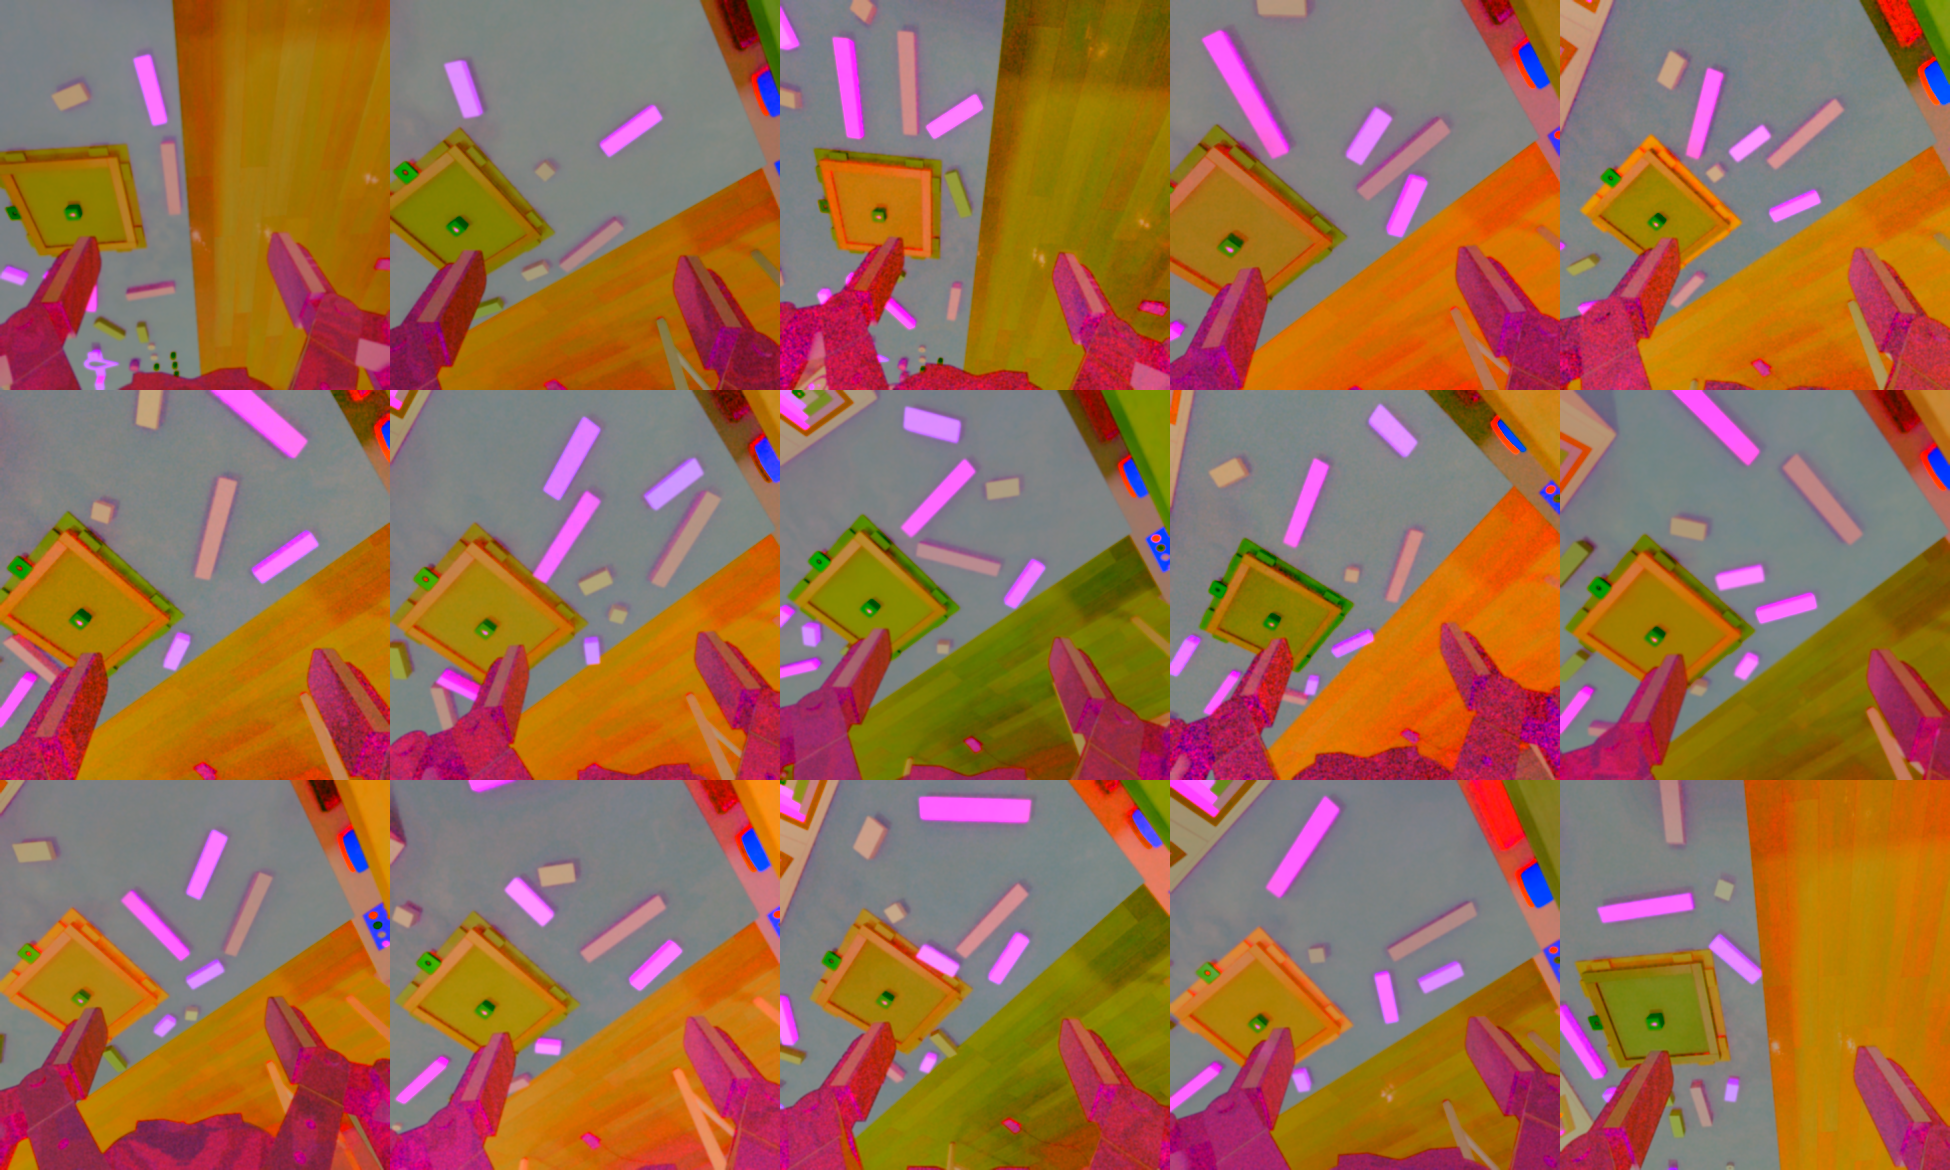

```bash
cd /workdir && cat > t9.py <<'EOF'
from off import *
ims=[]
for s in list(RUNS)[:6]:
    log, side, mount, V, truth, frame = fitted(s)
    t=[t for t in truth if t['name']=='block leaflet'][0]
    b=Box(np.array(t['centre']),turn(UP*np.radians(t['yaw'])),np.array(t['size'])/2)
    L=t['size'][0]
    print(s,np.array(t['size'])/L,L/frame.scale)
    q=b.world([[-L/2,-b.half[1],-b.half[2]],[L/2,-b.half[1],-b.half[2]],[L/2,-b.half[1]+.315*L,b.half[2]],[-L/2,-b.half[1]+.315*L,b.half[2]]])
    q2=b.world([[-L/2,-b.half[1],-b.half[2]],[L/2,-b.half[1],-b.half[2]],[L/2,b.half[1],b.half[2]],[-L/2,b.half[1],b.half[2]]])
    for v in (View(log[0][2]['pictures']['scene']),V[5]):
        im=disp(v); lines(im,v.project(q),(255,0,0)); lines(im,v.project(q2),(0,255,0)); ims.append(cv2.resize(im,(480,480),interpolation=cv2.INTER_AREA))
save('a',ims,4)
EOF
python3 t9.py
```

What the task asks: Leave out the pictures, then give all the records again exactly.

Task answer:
```bash
cd /workdir && cat > t9.py <<'EOF'
from off import *
ims=[]
for s in list(RUNS)[:6]:
    log, side, mount, V, truth, frame = fitted(s)
    t=[t for t in truth if t['name']=='block leaflet'][0]
    b=Box(np.array(t['centre']),turn(UP*np.radians(t['yaw'])),np.array(t['size'])/2)
    L=t['size'][0]
    print(s,np.array(t['size'])/L,L/frame.scale)
    q=b.world([[-L/2,-b.half[1],-b.half[2]],[L/2,-b.half[1],-b.half[2]],[L/2,-b.half[1]+.315*L,b.half[2]],[-L/2,-b.half[1]+.315*L,b.half[2]]])
    q2=b.world([[-L/2,-b.half[1],-b.half[2]],[L/2,-b.half[1],-b.half[2]],[L/2,b.half[1],b.half[2]],[-L/2,b.half[1],b.half[2]]])
    for v in (View(log[0][2]['pictures']['scene']),V[5]):
        im=disp(v); lines(im,v.project(q),(255,0,0)); lines(im,v.project(q2),(0,255,0)); ims.append(cv2.resize(im,(480,480),interpolation=cv2.INTER_AREA))
save('a',ims,4)
EOF
python3 t9.py
```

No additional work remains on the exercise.